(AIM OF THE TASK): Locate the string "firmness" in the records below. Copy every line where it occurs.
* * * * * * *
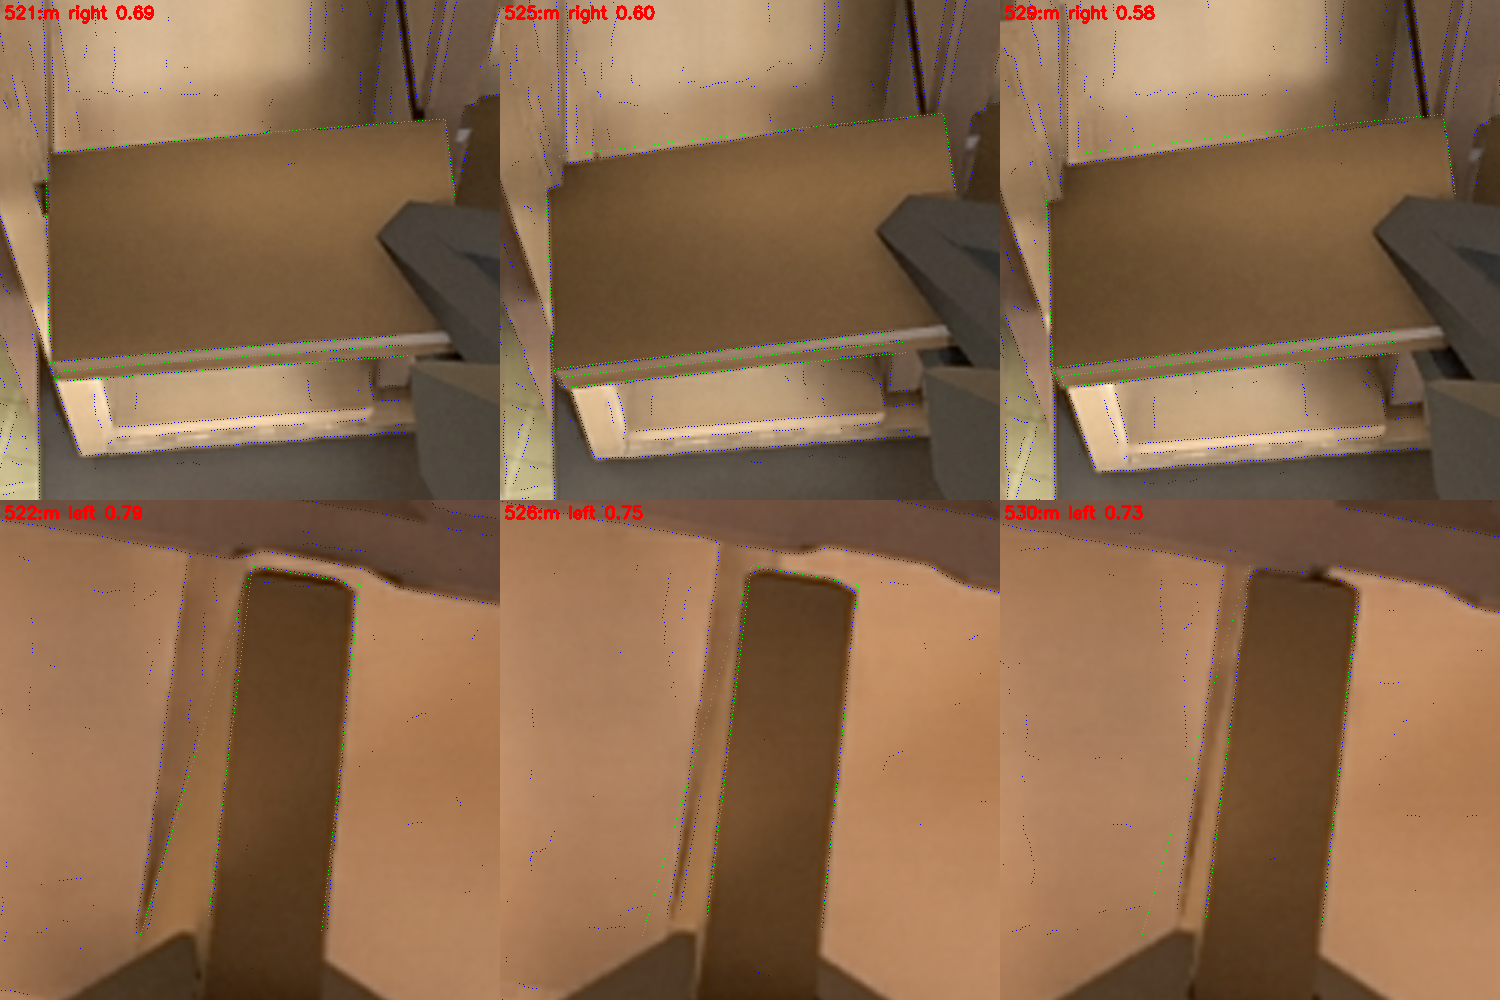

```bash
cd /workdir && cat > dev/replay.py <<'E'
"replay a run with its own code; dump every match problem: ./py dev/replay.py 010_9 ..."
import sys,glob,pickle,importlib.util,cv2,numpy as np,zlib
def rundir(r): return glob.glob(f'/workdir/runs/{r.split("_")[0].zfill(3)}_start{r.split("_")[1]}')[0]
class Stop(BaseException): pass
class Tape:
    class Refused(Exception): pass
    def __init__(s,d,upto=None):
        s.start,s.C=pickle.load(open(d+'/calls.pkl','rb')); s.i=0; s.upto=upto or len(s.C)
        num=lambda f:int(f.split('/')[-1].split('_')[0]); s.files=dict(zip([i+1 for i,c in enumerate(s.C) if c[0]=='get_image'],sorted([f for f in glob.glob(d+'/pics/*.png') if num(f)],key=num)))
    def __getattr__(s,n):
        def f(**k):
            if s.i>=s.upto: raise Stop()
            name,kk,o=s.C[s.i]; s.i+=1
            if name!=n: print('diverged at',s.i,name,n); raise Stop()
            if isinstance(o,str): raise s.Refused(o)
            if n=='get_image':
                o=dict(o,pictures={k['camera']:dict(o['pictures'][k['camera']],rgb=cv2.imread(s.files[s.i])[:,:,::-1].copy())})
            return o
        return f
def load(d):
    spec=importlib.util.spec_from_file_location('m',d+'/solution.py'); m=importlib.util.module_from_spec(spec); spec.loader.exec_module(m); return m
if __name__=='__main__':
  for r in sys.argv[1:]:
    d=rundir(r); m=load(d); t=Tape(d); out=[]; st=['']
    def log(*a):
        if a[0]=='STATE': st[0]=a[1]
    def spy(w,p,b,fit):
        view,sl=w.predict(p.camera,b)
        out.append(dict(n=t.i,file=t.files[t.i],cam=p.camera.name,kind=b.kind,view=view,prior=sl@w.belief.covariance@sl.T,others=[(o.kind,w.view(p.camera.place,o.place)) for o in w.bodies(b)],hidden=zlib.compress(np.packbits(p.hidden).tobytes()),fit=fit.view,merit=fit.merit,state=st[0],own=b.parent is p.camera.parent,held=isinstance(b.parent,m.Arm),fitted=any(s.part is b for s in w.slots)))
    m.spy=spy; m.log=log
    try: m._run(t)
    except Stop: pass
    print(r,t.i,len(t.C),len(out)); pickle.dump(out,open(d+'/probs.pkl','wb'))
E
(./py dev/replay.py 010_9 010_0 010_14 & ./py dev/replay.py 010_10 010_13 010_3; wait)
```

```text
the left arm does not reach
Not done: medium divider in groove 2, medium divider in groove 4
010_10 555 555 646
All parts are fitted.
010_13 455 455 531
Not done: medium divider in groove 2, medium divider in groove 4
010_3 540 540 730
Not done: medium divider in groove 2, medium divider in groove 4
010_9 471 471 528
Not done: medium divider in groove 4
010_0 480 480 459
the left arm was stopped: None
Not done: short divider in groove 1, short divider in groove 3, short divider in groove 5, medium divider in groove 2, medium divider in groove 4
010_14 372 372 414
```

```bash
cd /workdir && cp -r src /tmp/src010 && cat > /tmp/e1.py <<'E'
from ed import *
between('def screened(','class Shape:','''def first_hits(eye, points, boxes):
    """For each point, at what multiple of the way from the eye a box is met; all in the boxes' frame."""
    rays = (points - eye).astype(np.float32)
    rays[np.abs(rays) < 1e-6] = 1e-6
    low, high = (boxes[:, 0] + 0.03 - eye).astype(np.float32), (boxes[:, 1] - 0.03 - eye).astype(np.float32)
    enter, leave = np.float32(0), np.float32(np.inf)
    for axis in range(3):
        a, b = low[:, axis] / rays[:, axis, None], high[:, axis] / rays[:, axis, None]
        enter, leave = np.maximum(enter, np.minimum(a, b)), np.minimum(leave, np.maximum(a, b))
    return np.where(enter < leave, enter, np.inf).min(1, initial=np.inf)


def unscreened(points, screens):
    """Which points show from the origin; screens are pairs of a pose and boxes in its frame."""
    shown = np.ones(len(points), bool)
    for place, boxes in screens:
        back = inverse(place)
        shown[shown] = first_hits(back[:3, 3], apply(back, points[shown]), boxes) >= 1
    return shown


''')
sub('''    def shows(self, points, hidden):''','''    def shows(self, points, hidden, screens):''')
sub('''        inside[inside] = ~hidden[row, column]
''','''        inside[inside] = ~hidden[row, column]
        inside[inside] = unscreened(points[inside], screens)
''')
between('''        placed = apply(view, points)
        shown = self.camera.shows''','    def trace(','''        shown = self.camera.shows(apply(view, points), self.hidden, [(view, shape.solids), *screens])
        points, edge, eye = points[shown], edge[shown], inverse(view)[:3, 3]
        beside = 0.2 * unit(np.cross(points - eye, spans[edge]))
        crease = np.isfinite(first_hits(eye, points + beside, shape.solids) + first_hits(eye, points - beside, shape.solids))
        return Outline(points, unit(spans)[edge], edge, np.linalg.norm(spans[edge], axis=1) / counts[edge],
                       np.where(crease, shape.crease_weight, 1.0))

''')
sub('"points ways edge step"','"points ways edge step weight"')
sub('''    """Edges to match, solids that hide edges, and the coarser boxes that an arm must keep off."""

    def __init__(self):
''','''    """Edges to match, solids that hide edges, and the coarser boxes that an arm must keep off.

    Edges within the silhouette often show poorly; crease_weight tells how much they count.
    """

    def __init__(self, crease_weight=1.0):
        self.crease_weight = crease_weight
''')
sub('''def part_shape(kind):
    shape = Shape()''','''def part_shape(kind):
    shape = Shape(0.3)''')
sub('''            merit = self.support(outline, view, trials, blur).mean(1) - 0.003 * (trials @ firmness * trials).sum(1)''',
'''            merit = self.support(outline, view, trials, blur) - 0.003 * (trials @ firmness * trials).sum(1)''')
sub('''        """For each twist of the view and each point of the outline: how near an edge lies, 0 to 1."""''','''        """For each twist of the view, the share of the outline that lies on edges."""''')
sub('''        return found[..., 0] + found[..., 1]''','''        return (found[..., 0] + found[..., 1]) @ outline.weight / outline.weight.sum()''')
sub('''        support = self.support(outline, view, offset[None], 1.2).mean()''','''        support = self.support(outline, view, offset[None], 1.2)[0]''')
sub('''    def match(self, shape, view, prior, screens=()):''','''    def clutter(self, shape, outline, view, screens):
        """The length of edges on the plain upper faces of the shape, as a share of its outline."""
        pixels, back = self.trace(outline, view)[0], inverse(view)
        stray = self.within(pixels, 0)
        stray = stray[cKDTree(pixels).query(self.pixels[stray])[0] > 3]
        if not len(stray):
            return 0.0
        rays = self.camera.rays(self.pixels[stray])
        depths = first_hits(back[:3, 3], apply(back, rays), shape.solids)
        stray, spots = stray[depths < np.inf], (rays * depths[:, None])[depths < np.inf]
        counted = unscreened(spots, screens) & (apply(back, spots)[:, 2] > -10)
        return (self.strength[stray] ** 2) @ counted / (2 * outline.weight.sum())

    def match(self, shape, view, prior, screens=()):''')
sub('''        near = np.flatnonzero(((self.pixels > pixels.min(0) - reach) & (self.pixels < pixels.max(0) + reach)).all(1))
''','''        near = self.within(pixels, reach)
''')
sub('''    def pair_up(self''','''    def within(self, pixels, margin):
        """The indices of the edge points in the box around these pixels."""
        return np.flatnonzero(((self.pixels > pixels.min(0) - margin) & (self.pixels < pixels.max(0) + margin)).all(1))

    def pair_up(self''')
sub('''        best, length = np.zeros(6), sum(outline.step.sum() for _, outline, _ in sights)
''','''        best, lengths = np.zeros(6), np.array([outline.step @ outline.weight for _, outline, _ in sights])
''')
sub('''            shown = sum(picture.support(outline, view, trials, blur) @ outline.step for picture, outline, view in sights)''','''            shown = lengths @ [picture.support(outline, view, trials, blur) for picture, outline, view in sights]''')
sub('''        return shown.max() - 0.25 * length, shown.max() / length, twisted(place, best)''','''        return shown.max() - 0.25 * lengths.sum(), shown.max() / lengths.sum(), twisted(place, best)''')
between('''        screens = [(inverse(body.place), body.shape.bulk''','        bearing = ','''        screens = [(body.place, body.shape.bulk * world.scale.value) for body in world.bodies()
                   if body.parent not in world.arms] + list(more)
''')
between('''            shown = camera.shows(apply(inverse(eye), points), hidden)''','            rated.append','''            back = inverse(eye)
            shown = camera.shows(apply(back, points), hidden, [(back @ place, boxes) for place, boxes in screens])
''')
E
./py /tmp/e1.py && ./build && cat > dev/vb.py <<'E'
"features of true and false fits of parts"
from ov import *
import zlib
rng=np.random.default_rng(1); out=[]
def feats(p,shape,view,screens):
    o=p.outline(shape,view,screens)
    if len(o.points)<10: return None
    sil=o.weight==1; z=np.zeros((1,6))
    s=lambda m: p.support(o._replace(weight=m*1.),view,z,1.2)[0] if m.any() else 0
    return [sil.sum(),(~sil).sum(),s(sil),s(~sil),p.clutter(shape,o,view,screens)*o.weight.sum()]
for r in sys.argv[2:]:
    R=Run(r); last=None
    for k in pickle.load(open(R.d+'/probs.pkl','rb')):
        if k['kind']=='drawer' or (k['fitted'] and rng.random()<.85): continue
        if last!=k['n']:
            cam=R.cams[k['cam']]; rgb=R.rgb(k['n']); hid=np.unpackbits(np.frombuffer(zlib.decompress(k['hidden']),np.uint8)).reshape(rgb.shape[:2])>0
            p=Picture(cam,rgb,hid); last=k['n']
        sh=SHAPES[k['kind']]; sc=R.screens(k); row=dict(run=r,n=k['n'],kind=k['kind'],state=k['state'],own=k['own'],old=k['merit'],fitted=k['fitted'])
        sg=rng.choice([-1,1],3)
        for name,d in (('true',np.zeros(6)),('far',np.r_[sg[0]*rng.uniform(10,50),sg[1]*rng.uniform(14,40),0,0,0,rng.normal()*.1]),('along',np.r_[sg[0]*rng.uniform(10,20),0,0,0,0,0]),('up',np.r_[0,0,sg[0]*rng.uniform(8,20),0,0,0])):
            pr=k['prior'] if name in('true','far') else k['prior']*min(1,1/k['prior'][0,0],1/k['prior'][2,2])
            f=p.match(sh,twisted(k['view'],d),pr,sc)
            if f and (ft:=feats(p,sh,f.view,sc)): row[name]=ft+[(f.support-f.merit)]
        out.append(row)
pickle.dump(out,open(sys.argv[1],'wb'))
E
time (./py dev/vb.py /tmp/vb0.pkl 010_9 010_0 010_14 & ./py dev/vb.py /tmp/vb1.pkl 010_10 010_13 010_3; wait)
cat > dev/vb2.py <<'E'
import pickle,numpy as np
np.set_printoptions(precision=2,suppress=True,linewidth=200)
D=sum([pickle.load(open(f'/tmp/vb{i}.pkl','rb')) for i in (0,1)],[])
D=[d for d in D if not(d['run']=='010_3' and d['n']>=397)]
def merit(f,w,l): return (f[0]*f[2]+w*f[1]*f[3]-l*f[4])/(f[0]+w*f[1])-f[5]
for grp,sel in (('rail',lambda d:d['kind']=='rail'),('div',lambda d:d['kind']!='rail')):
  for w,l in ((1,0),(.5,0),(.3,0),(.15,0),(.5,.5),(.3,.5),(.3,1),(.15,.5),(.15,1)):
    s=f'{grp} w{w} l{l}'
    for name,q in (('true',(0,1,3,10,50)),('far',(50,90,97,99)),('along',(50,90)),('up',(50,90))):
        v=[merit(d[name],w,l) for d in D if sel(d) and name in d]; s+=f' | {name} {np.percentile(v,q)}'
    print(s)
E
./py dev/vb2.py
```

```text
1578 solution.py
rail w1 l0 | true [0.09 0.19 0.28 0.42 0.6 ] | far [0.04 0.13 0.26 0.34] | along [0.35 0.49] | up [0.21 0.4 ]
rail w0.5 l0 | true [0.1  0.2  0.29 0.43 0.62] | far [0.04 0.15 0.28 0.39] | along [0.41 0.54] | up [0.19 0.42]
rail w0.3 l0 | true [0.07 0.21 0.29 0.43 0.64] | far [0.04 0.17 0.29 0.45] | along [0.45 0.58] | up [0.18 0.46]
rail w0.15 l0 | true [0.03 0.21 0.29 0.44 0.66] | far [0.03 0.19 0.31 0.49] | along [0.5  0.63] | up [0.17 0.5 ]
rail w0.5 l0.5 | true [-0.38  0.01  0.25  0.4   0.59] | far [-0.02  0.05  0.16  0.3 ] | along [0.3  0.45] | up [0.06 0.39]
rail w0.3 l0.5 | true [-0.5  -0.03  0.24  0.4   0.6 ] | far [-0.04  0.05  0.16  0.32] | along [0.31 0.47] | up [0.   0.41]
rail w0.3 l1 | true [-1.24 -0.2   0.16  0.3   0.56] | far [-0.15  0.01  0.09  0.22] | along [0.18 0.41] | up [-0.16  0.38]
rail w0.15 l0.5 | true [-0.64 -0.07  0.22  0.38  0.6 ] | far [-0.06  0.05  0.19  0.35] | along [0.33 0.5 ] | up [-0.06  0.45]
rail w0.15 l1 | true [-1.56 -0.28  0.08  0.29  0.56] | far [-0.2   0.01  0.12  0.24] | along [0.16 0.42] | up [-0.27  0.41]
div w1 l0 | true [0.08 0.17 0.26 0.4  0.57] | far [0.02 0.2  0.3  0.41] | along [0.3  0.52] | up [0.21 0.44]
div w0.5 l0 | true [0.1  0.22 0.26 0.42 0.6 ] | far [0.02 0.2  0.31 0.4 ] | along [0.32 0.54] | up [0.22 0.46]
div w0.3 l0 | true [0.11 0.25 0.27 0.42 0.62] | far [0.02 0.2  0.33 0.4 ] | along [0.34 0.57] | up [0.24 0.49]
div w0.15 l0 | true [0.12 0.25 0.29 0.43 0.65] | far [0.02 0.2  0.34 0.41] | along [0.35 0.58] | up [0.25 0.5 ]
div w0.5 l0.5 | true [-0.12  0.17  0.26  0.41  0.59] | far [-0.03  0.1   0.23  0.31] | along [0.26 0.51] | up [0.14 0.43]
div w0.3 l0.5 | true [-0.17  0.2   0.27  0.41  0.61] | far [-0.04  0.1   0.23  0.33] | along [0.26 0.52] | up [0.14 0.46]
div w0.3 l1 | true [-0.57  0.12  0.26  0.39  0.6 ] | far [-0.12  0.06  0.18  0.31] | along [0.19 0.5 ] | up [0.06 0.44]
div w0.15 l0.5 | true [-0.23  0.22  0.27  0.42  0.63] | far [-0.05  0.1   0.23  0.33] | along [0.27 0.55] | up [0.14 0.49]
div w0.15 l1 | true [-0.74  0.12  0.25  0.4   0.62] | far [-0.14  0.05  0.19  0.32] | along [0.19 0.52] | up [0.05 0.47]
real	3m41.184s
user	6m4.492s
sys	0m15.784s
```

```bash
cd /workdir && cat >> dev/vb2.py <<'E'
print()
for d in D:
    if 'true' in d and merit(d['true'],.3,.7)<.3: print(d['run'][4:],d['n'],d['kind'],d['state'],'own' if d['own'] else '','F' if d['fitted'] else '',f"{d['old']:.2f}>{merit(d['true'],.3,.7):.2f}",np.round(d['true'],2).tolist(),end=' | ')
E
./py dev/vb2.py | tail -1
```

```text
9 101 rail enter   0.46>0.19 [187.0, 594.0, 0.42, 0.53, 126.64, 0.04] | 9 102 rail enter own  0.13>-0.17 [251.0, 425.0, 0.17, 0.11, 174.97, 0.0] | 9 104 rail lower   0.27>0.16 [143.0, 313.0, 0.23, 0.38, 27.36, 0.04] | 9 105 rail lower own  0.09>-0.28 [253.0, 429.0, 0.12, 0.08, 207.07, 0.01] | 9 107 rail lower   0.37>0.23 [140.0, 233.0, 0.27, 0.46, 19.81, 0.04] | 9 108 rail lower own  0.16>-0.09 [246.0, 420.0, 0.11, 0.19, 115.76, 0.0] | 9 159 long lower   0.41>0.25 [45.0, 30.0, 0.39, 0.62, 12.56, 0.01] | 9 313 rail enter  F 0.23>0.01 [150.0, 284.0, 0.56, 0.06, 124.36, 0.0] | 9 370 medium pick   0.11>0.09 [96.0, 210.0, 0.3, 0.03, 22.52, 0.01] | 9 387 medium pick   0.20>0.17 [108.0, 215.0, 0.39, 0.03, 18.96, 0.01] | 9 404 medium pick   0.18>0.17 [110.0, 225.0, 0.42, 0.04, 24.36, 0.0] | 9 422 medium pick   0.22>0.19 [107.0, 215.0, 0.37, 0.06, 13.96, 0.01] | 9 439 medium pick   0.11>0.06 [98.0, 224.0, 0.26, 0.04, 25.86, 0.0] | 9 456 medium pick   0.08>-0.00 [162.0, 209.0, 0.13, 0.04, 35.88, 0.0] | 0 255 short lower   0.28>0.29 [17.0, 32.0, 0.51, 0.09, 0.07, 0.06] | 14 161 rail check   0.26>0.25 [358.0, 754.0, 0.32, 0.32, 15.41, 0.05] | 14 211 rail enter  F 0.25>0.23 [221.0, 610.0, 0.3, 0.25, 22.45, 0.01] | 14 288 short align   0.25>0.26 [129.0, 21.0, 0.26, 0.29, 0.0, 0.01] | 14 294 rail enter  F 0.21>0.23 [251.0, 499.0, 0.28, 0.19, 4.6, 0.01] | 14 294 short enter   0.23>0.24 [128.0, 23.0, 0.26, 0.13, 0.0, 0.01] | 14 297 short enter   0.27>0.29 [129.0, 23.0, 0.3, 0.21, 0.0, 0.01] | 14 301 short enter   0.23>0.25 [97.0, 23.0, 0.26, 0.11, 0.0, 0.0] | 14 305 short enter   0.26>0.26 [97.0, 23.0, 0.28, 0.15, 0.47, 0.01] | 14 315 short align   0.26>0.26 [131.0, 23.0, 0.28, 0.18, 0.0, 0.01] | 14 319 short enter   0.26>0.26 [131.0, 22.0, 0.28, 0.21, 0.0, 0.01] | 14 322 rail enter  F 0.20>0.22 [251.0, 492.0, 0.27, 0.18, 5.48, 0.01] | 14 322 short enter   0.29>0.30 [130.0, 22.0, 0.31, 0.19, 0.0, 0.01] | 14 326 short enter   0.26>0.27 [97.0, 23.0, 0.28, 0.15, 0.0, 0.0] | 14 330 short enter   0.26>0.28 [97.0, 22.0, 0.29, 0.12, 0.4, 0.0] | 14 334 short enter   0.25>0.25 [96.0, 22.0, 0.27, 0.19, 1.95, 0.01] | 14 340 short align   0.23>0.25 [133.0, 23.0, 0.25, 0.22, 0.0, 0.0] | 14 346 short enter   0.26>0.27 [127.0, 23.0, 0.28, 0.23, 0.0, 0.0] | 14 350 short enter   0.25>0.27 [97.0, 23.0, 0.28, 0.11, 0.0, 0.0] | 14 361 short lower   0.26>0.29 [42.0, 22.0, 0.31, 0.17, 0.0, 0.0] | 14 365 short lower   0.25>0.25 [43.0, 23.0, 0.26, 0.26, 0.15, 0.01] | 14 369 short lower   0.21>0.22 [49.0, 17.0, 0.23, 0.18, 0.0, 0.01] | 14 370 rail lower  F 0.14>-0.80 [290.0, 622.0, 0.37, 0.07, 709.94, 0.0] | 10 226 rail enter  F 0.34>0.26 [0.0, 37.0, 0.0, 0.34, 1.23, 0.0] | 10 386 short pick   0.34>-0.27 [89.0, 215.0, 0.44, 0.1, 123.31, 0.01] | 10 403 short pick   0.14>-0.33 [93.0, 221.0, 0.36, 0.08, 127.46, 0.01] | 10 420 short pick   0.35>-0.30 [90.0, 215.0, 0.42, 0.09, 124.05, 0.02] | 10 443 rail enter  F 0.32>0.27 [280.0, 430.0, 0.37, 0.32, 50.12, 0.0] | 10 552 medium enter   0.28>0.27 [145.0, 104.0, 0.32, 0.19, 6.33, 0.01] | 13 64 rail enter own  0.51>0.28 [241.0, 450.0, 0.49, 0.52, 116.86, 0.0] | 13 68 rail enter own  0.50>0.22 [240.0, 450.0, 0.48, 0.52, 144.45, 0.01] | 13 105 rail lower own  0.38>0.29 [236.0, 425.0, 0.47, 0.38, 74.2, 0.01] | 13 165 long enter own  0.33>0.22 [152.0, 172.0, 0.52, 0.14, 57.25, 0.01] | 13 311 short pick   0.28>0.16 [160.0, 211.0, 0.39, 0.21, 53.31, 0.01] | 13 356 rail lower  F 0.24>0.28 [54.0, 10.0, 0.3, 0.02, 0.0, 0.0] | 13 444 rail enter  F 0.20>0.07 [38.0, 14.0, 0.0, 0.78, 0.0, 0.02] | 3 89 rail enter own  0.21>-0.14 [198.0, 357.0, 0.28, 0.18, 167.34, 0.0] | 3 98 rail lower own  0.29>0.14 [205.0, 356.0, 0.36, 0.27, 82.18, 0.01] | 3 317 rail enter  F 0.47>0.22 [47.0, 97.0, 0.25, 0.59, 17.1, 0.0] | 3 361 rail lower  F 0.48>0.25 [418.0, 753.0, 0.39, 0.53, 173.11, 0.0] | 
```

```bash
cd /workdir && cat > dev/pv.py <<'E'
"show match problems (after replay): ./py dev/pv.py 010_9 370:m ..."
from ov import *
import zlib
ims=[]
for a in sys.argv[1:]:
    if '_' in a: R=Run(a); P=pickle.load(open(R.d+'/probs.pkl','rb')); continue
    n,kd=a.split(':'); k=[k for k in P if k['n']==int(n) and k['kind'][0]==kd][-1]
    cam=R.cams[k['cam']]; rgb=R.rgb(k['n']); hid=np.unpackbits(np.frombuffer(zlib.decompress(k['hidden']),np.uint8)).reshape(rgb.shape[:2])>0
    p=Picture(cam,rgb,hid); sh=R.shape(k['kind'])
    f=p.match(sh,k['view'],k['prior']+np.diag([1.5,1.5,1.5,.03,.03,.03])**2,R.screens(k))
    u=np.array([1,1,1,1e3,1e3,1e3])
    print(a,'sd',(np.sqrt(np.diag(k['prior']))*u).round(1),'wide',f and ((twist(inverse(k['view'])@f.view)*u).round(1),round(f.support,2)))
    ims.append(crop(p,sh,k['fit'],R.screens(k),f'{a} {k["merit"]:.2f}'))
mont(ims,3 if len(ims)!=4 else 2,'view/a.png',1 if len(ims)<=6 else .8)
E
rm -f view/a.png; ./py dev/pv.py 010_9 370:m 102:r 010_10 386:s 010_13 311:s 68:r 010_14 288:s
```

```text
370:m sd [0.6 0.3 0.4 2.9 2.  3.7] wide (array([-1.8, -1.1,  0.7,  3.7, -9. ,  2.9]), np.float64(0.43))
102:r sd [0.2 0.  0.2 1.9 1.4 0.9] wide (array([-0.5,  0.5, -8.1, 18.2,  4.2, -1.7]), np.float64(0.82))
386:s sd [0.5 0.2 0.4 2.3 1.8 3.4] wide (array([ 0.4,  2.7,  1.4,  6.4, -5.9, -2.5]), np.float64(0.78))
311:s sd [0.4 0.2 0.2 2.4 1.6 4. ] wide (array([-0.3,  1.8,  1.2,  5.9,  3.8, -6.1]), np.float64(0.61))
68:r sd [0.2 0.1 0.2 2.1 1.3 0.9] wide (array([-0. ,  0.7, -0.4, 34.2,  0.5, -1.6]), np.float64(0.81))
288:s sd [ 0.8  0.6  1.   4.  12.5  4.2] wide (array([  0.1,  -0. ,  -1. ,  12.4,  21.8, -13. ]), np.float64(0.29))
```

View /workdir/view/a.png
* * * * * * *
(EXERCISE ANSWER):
sub('''            merit = self.support(outline, view, trials, blur).mean(1) - 0.003 * (trials @ firmness * trials).sum(1)''',
'''            merit = self.support(outline, view, trials, blur) - 0.003 * (trials @ firmness * trials).sum(1)''')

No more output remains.